If millions of people begin relying on the same handful of model architectures, optimized toward similar patterns of fluency and consensus, then cognitive diversity may shrink even while efficiency rises. The result could be a civilization that becomes more coordinated but less exploratory, more synchronized but more fragile.

The system grows increasingly efficient at distributing ready-made interpretations, reducing the need for individuals to forage cognitively for themselves. Ideas arrive pre-processed, like carefully pre-chewed worms delivered directly into open beaks.

A system can become more organized without becoming wiser.

That may be the deepest risk. AI could intensify collective learning while simultaneously degrading the epistemic conditions that make collective learning self-correcting. Synthetic output may overwhelm verification. Fluency may outrun truth. Feedback loops may become polluted by recursively generated noise. Systems optimized for engagement may privilege coherence over accuracy. Under those conditions, the collective intelligence of the system becomes increasingly difficult to distinguish from large-scale imitation. In sufficiently interconnected societies, a sufficiently sophisticated cognitive malware may spread through institutions faster than many biological pathogens, while leaving damage that is far harder to quarantine.

From both Big History and complexity theory, then, the real issue is not whether AI accelerates collective learning. Of course it does. The real issue is whether AI reorganizes the emergence dynamics of collective learning itself.

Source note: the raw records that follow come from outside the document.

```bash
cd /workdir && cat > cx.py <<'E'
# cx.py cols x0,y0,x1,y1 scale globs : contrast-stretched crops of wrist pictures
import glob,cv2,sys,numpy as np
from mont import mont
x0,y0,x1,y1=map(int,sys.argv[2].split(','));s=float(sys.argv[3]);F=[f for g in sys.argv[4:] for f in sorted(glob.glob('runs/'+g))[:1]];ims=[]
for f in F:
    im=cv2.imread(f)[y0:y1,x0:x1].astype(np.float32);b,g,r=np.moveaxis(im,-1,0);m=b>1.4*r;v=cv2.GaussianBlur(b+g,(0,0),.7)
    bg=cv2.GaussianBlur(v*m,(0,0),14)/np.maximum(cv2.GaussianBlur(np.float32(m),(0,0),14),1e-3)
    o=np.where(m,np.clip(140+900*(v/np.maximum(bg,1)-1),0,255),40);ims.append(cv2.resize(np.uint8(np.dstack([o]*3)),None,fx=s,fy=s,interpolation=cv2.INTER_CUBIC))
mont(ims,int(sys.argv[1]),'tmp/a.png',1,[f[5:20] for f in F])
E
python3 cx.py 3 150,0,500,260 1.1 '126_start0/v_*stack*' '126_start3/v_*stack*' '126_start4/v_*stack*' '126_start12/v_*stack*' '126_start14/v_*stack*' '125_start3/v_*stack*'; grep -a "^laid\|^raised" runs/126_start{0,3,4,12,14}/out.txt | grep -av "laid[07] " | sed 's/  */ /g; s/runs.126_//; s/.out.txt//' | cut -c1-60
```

That is a civilizational question.

Human societies may be entering a phase in which cognition is no longer located primarily within individual minds or even traditional institutions, but distributed across recursive socio-technical systems that continuously shape and reshape one another. Not machine consciousness. Not technological destiny. Something more geological and systemic: new layers of organized complexity forming within the informational surface of planetary civilization.

Whether that produces deeper collective intelligence or a denser and more beautiful fog remains unresolved.